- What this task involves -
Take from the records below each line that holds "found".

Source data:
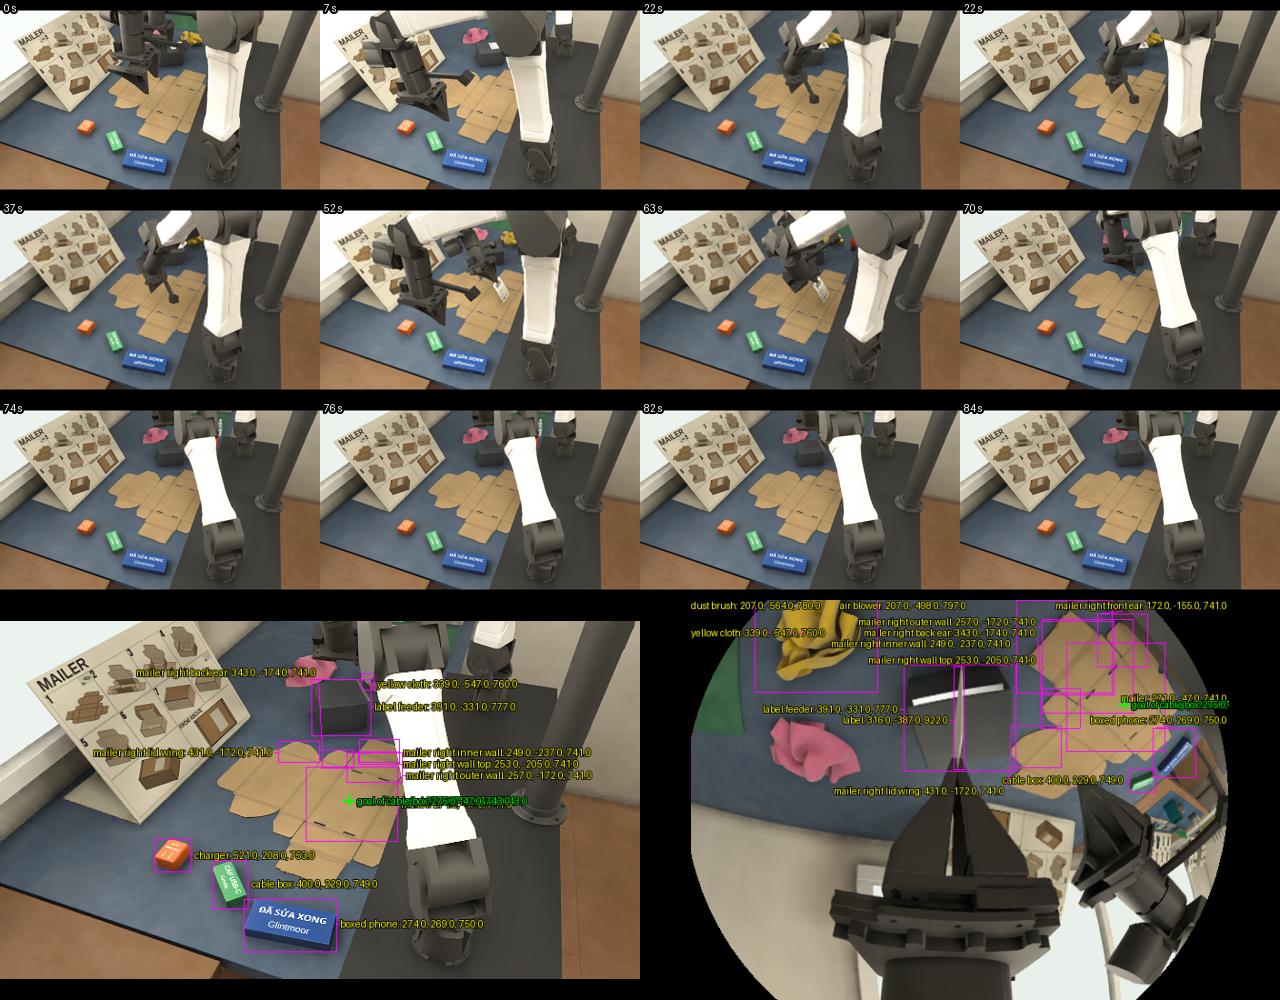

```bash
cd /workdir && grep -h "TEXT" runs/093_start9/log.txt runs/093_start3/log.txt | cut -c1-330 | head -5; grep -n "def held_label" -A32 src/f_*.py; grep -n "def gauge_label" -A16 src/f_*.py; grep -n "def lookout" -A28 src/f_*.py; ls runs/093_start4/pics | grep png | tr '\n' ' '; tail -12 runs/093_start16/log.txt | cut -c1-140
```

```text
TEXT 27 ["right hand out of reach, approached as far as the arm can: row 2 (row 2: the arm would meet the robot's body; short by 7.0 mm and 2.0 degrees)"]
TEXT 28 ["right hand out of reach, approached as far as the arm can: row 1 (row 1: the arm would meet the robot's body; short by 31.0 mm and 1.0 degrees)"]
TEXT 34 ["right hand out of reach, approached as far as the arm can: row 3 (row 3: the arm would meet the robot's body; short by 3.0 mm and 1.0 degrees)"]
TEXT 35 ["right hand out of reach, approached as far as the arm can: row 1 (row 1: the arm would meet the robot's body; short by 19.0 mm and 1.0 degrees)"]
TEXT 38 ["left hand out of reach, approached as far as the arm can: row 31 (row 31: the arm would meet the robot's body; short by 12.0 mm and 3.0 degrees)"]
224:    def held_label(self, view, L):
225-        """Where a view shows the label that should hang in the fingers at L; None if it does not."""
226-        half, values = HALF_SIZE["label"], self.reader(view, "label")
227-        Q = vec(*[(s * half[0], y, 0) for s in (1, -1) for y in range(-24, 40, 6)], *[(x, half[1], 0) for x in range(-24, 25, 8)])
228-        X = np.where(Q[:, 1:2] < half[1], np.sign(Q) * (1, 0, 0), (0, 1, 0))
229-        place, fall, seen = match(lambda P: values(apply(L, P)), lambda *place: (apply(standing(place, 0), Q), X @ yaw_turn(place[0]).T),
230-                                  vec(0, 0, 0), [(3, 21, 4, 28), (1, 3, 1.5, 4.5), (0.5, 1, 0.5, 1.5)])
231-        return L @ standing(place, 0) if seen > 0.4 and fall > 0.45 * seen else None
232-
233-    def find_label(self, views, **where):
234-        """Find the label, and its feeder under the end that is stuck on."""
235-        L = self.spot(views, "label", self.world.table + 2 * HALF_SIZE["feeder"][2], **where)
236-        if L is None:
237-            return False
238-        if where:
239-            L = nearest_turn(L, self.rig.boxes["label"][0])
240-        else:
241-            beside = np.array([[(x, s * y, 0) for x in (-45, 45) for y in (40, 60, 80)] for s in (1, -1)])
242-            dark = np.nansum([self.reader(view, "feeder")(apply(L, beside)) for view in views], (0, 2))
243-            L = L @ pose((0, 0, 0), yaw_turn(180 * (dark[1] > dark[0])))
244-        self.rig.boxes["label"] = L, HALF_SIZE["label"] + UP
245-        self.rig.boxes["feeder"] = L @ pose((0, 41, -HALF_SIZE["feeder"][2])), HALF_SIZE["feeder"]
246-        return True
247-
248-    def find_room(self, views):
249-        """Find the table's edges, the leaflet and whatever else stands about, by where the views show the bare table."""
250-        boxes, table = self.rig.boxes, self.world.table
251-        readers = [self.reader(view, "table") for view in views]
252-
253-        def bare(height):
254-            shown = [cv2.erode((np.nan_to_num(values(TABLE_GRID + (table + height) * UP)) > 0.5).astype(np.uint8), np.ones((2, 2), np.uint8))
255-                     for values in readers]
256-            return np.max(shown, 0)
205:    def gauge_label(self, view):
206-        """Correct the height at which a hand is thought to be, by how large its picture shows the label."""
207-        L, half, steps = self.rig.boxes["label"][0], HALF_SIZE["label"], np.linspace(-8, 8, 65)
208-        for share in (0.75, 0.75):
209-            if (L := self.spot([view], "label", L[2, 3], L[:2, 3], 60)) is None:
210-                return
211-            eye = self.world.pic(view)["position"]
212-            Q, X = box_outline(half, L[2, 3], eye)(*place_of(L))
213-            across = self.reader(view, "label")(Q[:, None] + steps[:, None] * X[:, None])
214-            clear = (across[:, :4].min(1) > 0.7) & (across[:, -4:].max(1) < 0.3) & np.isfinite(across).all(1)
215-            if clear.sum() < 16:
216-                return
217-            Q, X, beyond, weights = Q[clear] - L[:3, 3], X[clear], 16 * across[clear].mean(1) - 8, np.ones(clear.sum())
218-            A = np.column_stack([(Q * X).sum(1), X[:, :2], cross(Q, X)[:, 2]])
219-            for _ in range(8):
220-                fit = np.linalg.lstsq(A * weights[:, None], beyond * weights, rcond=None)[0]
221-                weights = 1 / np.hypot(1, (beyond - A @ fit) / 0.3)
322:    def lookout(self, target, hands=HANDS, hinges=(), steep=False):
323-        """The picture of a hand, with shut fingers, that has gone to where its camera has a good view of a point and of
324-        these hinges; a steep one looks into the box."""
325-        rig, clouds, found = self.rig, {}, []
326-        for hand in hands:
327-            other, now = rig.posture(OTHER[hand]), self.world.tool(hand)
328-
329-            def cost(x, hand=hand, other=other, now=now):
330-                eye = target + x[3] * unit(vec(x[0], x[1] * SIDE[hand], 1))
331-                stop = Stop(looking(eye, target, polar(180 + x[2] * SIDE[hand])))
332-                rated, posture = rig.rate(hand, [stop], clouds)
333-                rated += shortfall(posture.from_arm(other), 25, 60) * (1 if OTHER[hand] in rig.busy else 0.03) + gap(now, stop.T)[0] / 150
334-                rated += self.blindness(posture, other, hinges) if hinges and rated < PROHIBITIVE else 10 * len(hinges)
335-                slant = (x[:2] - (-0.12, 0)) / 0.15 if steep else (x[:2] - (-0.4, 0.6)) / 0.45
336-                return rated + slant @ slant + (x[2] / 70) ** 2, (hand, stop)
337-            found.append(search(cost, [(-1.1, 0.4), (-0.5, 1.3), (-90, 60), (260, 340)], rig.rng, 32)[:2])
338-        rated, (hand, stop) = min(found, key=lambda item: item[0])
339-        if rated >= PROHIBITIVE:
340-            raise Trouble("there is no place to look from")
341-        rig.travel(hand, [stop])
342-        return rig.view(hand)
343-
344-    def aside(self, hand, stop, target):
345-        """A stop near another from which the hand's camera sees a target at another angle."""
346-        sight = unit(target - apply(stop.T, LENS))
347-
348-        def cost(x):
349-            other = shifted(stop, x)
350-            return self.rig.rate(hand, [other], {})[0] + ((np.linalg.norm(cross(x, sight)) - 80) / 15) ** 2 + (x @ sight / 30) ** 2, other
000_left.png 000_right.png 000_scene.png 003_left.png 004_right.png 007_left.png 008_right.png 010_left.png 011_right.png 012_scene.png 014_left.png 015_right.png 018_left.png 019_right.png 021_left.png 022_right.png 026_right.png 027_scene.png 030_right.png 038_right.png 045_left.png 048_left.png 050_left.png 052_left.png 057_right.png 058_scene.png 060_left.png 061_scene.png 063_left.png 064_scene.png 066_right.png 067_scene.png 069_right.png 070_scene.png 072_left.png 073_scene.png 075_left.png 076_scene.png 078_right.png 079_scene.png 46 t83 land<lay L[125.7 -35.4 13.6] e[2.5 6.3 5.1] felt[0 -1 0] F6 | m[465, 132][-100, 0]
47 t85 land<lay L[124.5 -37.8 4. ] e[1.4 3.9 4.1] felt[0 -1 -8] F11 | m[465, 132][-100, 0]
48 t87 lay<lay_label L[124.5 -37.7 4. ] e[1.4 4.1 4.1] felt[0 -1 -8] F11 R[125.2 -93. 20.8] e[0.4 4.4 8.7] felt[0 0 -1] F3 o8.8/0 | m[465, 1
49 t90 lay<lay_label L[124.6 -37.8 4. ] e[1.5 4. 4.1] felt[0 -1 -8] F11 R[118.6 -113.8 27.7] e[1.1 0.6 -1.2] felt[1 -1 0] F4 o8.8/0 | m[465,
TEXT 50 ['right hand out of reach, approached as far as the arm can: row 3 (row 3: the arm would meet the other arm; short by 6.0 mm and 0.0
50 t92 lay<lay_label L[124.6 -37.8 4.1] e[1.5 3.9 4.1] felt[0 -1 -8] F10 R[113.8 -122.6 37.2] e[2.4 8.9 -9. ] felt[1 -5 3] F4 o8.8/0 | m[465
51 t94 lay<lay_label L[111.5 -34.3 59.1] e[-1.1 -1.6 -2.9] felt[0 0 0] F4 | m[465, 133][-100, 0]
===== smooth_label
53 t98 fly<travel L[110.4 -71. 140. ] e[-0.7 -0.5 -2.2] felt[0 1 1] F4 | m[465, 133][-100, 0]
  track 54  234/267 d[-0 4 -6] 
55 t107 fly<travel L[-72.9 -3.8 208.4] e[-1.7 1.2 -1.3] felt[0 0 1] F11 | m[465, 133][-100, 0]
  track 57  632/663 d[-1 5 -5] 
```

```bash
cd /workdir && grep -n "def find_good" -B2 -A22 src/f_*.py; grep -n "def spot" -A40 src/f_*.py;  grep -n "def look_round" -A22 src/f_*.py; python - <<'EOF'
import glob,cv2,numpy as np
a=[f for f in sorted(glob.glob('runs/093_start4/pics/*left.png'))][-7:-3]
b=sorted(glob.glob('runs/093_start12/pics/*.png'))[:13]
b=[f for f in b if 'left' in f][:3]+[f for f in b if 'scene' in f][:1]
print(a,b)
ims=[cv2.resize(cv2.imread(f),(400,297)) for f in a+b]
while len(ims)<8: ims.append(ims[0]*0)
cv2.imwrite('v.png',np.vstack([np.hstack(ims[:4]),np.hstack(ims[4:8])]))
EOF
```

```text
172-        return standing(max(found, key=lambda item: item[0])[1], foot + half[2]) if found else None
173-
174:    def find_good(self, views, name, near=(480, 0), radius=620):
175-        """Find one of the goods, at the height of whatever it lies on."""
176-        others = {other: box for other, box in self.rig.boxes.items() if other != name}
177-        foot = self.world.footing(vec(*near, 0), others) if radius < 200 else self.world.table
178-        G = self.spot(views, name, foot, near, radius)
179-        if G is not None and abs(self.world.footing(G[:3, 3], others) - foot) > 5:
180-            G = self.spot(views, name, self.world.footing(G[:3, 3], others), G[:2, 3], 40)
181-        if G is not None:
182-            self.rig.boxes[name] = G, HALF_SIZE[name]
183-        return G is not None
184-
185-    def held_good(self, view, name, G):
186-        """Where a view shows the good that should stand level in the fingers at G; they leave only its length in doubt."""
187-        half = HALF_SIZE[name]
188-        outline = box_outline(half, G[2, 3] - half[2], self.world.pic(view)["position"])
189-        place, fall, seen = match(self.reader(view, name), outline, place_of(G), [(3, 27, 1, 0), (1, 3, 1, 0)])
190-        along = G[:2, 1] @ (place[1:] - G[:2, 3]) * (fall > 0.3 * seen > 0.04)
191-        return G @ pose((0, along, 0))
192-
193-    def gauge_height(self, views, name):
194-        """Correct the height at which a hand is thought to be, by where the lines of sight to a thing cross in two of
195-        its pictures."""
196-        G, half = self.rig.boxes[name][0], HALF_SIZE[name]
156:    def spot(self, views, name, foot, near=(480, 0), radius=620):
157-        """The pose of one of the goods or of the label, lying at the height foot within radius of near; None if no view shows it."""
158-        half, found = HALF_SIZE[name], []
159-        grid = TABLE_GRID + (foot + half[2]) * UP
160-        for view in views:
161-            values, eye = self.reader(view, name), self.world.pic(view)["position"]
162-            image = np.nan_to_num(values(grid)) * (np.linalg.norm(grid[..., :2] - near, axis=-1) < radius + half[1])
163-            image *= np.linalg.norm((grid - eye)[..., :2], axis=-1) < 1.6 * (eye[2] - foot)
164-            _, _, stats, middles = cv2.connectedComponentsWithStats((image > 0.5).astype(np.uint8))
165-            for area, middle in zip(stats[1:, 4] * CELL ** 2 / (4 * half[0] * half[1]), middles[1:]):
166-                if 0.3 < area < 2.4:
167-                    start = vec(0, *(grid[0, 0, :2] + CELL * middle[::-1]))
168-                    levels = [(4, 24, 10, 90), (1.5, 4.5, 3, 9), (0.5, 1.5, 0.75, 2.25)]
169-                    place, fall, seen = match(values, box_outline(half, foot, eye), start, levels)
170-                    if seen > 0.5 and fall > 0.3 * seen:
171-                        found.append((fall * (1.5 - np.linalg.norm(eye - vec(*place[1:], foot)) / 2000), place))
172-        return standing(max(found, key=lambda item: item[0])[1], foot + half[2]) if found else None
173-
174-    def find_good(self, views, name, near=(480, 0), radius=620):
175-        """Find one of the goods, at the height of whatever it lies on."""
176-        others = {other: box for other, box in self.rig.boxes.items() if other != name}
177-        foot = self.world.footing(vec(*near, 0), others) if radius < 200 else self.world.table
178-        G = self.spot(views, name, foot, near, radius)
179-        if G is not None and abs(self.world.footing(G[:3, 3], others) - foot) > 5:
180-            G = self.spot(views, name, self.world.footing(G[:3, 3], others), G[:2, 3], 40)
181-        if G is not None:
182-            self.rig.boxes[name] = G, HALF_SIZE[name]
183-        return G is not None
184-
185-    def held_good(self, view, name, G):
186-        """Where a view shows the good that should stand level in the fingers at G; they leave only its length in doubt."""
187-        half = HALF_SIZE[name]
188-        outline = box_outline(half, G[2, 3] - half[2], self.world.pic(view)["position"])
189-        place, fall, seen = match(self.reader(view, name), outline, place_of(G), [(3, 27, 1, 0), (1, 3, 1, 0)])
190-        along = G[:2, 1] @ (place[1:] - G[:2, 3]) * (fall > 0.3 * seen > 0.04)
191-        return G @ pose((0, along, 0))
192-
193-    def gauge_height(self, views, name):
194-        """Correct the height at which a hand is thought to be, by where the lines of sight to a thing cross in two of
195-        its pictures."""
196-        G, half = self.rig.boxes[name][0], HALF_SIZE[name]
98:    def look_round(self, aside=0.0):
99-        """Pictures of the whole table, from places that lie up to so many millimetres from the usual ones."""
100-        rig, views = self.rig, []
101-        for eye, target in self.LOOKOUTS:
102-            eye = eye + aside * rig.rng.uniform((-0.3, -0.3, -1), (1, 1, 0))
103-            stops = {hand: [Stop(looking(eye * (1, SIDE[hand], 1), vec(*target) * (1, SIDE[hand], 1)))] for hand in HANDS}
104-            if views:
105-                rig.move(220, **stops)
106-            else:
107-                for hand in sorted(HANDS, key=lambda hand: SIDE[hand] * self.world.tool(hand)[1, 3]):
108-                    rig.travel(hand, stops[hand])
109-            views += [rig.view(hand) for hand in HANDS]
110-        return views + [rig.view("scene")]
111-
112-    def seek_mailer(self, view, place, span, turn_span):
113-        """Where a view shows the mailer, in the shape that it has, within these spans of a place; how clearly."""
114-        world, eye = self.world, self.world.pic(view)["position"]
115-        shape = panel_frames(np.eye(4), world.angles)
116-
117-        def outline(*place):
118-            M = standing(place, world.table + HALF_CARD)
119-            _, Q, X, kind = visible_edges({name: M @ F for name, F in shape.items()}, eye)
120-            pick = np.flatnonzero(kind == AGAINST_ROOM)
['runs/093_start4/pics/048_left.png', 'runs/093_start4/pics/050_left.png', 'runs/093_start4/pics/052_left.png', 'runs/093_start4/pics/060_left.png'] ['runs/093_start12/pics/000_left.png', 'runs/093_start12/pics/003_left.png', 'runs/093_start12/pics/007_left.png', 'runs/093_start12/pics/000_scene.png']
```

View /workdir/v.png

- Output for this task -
325-        rig, clouds, found = self.rig, {}, []
337-            found.append(search(cost, [(-1.1, 0.4), (-0.5, 1.3), (-90, 60), (260, 340)], rig.rng, 32)[:2])
338-        rated, (hand, stop) = min(found, key=lambda item: item[0])
172-        return standing(max(found, key=lambda item: item[0])[1], foot + half[2]) if found else None
158-        half, found = HALF_SIZE[name], []
171-                        found.append((fall * (1.5 - np.linalg.norm(eye - vec(*place[1:], foot)) / 2000), place))
172-        return standing(max(found, key=lambda item: item[0])[1], foot + half[2]) if found else None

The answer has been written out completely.